Bibliographie
Caroline Bourgeois et Jean-Pierre Criqui, Albert Oehlen : Cows by the Water, cat. exp. Venise, Palazzo Grassi, Venise, Marsilio, 2018.
Judicaël Lavrador et Françoise Cohen, Albert Oehlen, cat. exp. Nîmes, Carré d’art – Musée d’art, Paris, Archibooks + Sautereau, 2011.
Ralf Beil (éd.), Albert Oehlen. Selbstportrait mit 50millionenfacher Lichtgeschwindigkeit. Peintures/Malerei 1980-2004, cat. exp. Lausanne, Musée cantonal des Beaux-Arts, Salamanca, Domus Artium, Nuremberg, Kunsthalle Nürnberg, Zurich, JRP Ringier, 2004.
Formé à la Hochschule für bildende Künste de Hambourg à la fin des années 1970, Oehlen fait partie d’une génération d’artistes qui remet la peinture et son potentiel critique au centre de ses préoccupations, en réaction contre l’art minimaliste et conceptuel. L’année où il réalise la toile conservée au Musée est celle de sa première exposition personnelle et de ses premières collaborations avec Martin Kippenberger et Werner Büttner.

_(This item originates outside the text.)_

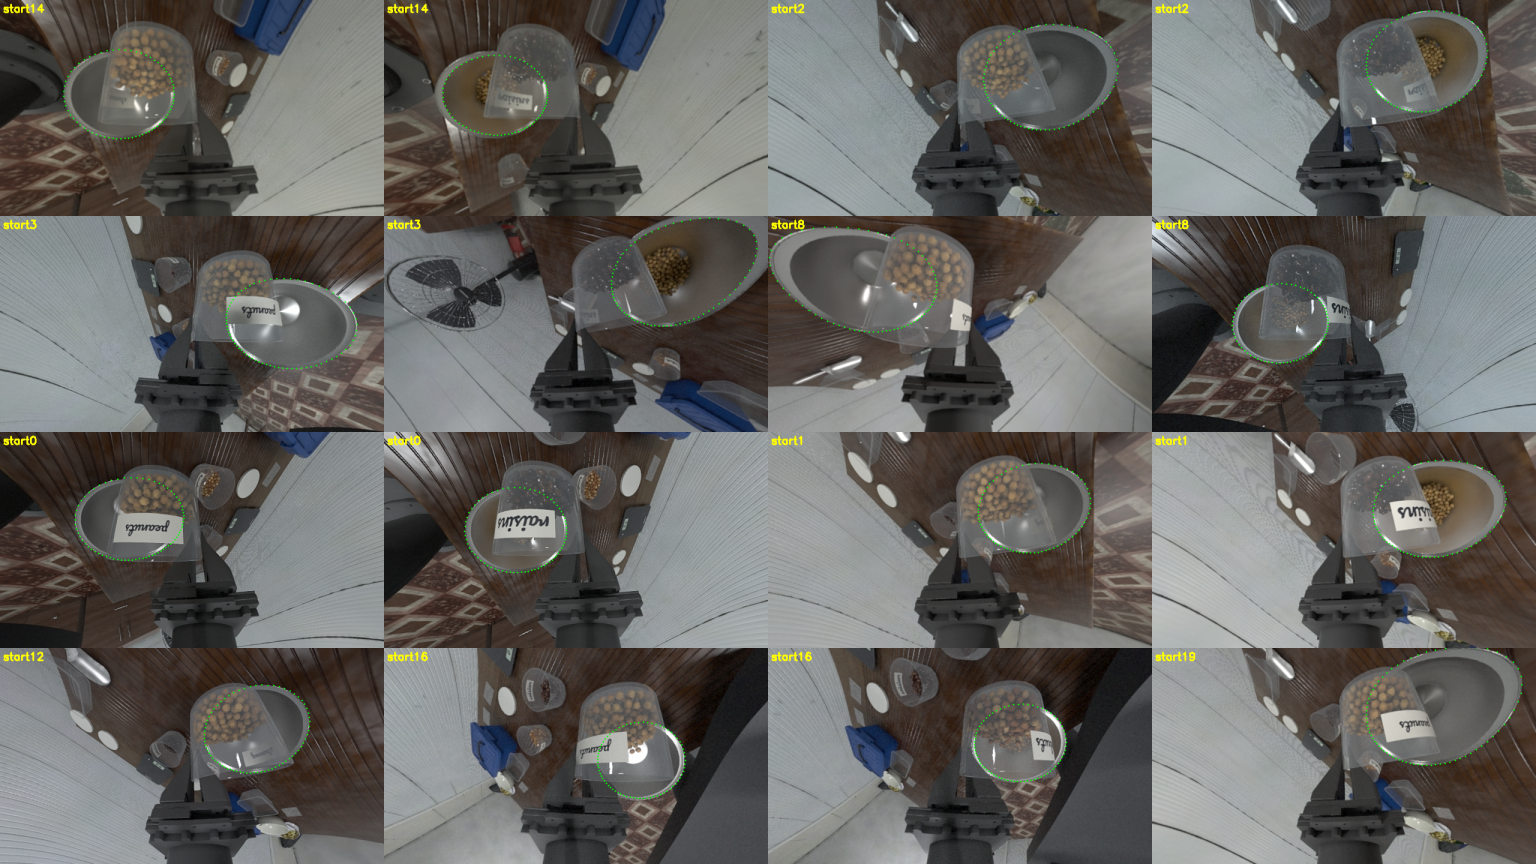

Untitled est donc une œuvre de tout début de carrière, encore profondément marquée par la gestuelle de ceux que l’on a appelés les Nouveaux Fauves, et dont la peinture se caractérise par une forte expressivité et un retour à la figuration. Mais pour Oehlen, la question première est bien de savoir comment peindre encore, aujourd’hui, hors de tout conformisme, comme l’indique le titre de sa première toile, Gegen den Liberalismus (1980, coll. privée). Il rejette ainsi toute virtuosité picturale, tant dans le geste que dans la composition. Mais à regarder la charge expressive qui se dégage de l’œuvre, sa composition parfaitement maîtrisée en deux plans bien distincts, sombre pour la moitié inférieure, claire pour la moitié supérieure, ponctuée simplement de deux éléments iconographiques puissamment connotés (la croix et le crâne), on est plutôt tenté de dire qu’Oehlen réalise avec virtuosité des toiles anti-virtuoses. Exécutée au moyen de larges coups de brosse et de pinceaux chargés de matière jusqu’à créer par endroits des coulures, dans des teintes qui vont du blanc au noir, en passant par toute une gamme de couleurs sombres et « sales », Ohne Titel peut se lire comme un manifeste du jeune artiste qui déclare en 1991 : « Le but de notre étape était alors de martyriser la peinture à l’aide de motifs aussi percutants que possible et surtout lourds d’associations, pour nous départir des contraintes techniques. » Ainsi, si le choix de la croix et du crâne renvoie aussi bien à l’histoire de la peinture qu’à celle de l’Allemagne, ce qui se joue avant tout ici, c’est un rapport à la peinture dans sa matérialité, afin de sonder les conditions mêmes de sa possible survie.